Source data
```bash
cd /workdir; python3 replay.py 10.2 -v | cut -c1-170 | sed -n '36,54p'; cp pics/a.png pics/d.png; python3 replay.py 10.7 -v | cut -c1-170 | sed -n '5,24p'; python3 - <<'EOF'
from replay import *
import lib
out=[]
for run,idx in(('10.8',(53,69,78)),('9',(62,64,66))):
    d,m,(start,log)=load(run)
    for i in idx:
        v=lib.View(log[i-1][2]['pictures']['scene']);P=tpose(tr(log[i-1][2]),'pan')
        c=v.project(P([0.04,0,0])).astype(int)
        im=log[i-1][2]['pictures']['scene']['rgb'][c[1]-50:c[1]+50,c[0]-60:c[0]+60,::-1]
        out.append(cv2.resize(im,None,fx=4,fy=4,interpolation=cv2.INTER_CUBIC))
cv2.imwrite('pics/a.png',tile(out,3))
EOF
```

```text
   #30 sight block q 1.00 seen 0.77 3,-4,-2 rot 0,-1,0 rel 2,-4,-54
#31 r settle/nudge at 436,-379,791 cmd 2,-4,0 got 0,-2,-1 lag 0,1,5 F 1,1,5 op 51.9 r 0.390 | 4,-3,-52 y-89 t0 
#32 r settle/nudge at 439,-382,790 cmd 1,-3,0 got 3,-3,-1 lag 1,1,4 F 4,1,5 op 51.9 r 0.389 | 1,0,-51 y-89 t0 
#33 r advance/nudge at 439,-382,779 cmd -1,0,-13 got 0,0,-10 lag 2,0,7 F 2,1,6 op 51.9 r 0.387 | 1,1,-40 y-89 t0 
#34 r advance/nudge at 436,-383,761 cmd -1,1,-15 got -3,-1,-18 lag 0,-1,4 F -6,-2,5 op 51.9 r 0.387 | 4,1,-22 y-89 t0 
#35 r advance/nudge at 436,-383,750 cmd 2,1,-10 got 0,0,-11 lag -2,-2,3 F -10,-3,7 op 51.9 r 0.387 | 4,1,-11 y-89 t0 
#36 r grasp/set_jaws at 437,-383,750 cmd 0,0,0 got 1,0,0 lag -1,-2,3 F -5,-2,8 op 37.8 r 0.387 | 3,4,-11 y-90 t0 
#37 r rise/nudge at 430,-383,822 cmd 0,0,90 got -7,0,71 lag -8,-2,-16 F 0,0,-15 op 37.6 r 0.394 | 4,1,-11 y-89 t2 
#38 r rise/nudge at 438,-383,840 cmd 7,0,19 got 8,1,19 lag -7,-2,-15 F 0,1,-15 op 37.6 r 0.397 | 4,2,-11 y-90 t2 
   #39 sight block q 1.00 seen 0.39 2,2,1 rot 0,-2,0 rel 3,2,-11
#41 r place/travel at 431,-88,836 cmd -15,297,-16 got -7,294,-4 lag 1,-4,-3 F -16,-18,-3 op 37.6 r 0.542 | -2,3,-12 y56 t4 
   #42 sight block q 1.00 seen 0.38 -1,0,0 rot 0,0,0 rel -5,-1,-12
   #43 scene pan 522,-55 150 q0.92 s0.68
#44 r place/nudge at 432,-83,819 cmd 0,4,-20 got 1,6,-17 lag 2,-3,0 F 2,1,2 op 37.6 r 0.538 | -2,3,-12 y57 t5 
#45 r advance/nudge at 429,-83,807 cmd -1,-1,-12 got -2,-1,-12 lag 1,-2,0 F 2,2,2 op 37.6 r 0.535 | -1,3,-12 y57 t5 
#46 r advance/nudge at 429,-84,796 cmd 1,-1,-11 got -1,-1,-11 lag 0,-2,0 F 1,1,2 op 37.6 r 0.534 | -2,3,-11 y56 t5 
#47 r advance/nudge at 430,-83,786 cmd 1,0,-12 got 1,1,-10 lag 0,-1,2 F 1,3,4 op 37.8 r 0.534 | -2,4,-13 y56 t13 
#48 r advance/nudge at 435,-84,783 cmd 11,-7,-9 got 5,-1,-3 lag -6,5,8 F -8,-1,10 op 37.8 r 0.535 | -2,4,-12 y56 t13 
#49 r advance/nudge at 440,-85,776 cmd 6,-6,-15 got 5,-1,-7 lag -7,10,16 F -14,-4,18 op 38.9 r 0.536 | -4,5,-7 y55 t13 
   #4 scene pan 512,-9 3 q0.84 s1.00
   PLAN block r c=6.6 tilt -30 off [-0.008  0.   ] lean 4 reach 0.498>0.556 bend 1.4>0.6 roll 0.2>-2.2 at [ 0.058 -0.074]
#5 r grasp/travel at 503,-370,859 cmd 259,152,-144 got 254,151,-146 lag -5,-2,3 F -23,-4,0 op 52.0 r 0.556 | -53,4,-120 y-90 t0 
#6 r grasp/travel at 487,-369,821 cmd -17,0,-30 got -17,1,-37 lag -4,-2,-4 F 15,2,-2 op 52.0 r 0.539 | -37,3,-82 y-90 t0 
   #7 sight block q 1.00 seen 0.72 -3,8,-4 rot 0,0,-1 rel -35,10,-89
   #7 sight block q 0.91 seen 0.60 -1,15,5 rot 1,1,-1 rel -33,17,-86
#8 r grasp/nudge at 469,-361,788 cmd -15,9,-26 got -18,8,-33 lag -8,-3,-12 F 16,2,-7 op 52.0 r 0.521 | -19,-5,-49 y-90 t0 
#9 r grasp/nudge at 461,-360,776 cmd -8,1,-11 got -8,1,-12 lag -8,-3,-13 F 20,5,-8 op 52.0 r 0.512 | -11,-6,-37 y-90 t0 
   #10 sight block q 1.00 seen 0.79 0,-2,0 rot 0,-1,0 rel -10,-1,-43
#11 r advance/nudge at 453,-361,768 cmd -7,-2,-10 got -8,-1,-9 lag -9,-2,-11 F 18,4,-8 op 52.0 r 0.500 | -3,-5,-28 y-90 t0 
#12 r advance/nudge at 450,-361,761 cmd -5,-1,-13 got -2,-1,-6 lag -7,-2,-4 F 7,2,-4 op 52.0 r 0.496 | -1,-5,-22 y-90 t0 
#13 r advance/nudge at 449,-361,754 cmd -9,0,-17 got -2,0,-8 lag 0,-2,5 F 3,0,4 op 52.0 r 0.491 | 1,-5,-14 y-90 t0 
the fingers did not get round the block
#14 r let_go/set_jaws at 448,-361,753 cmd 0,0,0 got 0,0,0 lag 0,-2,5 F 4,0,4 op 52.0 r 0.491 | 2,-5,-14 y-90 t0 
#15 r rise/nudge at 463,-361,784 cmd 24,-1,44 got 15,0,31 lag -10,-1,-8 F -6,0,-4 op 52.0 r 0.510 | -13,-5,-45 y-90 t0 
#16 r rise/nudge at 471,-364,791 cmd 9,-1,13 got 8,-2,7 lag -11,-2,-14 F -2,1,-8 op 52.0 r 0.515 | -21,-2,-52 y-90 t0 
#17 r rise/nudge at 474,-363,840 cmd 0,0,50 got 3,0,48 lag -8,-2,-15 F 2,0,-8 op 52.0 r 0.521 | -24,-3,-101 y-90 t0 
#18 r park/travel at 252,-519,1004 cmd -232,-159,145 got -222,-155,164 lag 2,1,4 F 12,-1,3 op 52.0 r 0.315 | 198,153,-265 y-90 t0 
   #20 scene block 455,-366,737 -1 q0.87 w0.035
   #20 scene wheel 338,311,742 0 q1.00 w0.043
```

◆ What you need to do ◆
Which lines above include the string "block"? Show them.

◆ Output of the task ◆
   #30 sight block q 1.00 seen 0.77 3,-4,-2 rot 0,-1,0 rel 2,-4,-54
   #39 sight block q 1.00 seen 0.39 2,2,1 rot 0,-2,0 rel 3,2,-11
   #42 sight block q 1.00 seen 0.38 -1,0,0 rot 0,0,0 rel -5,-1,-12
   PLAN block r c=6.6 tilt -30 off [-0.008  0.   ] lean 4 reach 0.498>0.556 bend 1.4>0.6 roll 0.2>-2.2 at [ 0.058 -0.074]
   #7 sight block q 1.00 seen 0.72 -3,8,-4 rot 0,0,-1 rel -35,10,-89
   #7 sight block q 0.91 seen 0.60 -1,15,5 rot 1,1,-1 rel -33,17,-86
   #10 sight block q 1.00 seen 0.79 0,-2,0 rot 0,-1,0 rel -10,-1,-43
the fingers did not get round the block
   #20 scene block 455,-366,737 -1 q0.87 w0.035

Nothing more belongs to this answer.